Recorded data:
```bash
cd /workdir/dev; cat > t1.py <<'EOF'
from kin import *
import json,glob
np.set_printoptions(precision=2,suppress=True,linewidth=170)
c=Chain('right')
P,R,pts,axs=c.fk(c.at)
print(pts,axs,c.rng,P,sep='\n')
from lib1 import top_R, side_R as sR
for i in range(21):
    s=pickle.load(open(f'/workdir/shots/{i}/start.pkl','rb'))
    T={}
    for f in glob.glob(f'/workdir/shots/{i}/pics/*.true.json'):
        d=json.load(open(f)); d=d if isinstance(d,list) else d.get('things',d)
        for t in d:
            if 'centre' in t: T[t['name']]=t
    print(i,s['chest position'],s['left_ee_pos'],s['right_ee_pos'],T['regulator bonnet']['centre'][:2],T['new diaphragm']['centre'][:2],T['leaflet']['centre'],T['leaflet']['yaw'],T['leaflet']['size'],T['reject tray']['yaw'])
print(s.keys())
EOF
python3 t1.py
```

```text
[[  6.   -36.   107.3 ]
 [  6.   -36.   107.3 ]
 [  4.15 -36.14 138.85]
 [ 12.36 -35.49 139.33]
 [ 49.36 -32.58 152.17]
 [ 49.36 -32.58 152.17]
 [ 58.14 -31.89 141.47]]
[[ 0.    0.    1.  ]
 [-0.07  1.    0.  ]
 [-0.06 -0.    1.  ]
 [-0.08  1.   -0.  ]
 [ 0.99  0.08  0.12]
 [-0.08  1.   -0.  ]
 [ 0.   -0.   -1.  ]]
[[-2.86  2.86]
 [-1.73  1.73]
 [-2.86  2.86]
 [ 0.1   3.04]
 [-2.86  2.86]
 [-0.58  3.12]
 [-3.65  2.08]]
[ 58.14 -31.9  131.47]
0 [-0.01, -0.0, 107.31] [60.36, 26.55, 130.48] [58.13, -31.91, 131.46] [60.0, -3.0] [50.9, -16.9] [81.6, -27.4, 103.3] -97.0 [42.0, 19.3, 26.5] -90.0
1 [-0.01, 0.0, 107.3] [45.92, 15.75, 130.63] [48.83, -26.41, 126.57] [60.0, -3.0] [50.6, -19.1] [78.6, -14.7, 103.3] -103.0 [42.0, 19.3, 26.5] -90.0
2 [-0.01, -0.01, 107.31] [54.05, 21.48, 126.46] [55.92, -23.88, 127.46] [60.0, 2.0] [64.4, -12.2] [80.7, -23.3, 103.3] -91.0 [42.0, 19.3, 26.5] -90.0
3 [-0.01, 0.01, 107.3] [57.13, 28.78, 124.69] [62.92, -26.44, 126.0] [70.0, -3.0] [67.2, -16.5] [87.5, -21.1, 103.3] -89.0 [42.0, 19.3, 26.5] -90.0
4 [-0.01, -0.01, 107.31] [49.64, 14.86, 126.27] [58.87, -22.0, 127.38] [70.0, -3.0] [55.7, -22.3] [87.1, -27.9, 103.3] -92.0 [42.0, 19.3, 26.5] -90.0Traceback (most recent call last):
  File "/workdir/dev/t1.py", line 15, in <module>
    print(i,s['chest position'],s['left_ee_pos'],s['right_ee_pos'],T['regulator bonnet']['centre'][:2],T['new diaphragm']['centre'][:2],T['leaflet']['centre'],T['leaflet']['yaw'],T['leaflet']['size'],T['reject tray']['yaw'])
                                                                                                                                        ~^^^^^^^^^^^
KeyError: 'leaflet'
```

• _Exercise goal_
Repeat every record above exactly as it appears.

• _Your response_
```bash
cd /workdir/dev; cat > t1.py <<'EOF'
from kin import *
import json,glob
np.set_printoptions(precision=2,suppress=True,linewidth=170)
c=Chain('right')
P,R,pts,axs=c.fk(c.at)
print(pts,axs,c.rng,P,sep='\n')
from lib1 import top_R, side_R as sR
for i in range(21):
    s=pickle.load(open(f'/workdir/shots/{i}/start.pkl','rb'))
    T={}
    for f in glob.glob(f'/workdir/shots/{i}/pics/*.true.json'):
        d=json.load(open(f)); d=d if isinstance(d,list) else d.get('things',d)
        for t in d:
            if 'centre' in t: T[t['name']]=t
    print(i,s['chest position'],s['left_ee_pos'],s['right_ee_pos'],T['regulator bonnet']['centre'][:2],T['new diaphragm']['centre'][:2],T['leaflet']['centre'],T['leaflet']['yaw'],T['leaflet']['size'],T['reject tray']['yaw'])
print(s.keys())
EOF
python3 t1.py
```

```text
[[  6.   -36.   107.3 ]
 [  6.   -36.   107.3 ]
 [  4.15 -36.14 138.85]
 [ 12.36 -35.49 139.33]
 [ 49.36 -32.58 152.17]
 [ 49.36 -32.58 152.17]
 [ 58.14 -31.89 141.47]]
[[ 0.    0.    1.  ]
 [-0.07  1.    0.  ]
 [-0.06 -0.    1.  ]
 [-0.08  1.   -0.  ]
 [ 0.99  0.08  0.12]
 [-0.08  1.   -0.  ]
 [ 0.   -0.   -1.  ]]
[[-2.86  2.86]
 [-1.73  1.73]
 [-2.86  2.86]
 [ 0.1   3.04]
 [-2.86  2.86]
 [-0.58  3.12]
 [-3.65  2.08]]
[ 58.14 -31.9  131.47]
0 [-0.01, -0.0, 107.31] [60.36, 26.55, 130.48] [58.13, -31.91, 131.46] [60.0, -3.0] [50.9, -16.9] [81.6, -27.4, 103.3] -97.0 [42.0, 19.3, 26.5] -90.0
1 [-0.01, 0.0, 107.3] [45.92, 15.75, 130.63] [48.83, -26.41, 126.57] [60.0, -3.0] [50.6, -19.1] [78.6, -14.7, 103.3] -103.0 [42.0, 19.3, 26.5] -90.0
2 [-0.01, -0.01, 107.31] [54.05, 21.48, 126.46] [55.92, -23.88, 127.46] [60.0, 2.0] [64.4, -12.2] [80.7, -23.3, 103.3] -91.0 [42.0, 19.3, 26.5] -90.0
3 [-0.01, 0.01, 107.3] [57.13, 28.78, 124.69] [62.92, -26.44, 126.0] [70.0, -3.0] [67.2, -16.5] [87.5, -21.1, 103.3] -89.0 [42.0, 19.3, 26.5] -90.0
4 [-0.01, -0.01, 107.31] [49.64, 14.86, 126.27] [58.87, -22.0, 127.38] [70.0, -3.0] [55.7, -22.3] [87.1, -27.9, 103.3] -92.0 [42.0, 19.3, 26.5] -90.0Traceback (most recent call last):
  File "/workdir/dev/t1.py", line 15, in <module>
    print(i,s['chest position'],s['left_ee_pos'],s['right_ee_pos'],T['regulator bonnet']['centre'][:2],T['new diaphragm']['centre'][:2],T['leaflet']['centre'],T['leaflet']['yaw'],T['leaflet']['size'],T['reject tray']['yaw'])
                                                                                                                                        ~^^^^^^^^^^^
KeyError: 'leaflet'
```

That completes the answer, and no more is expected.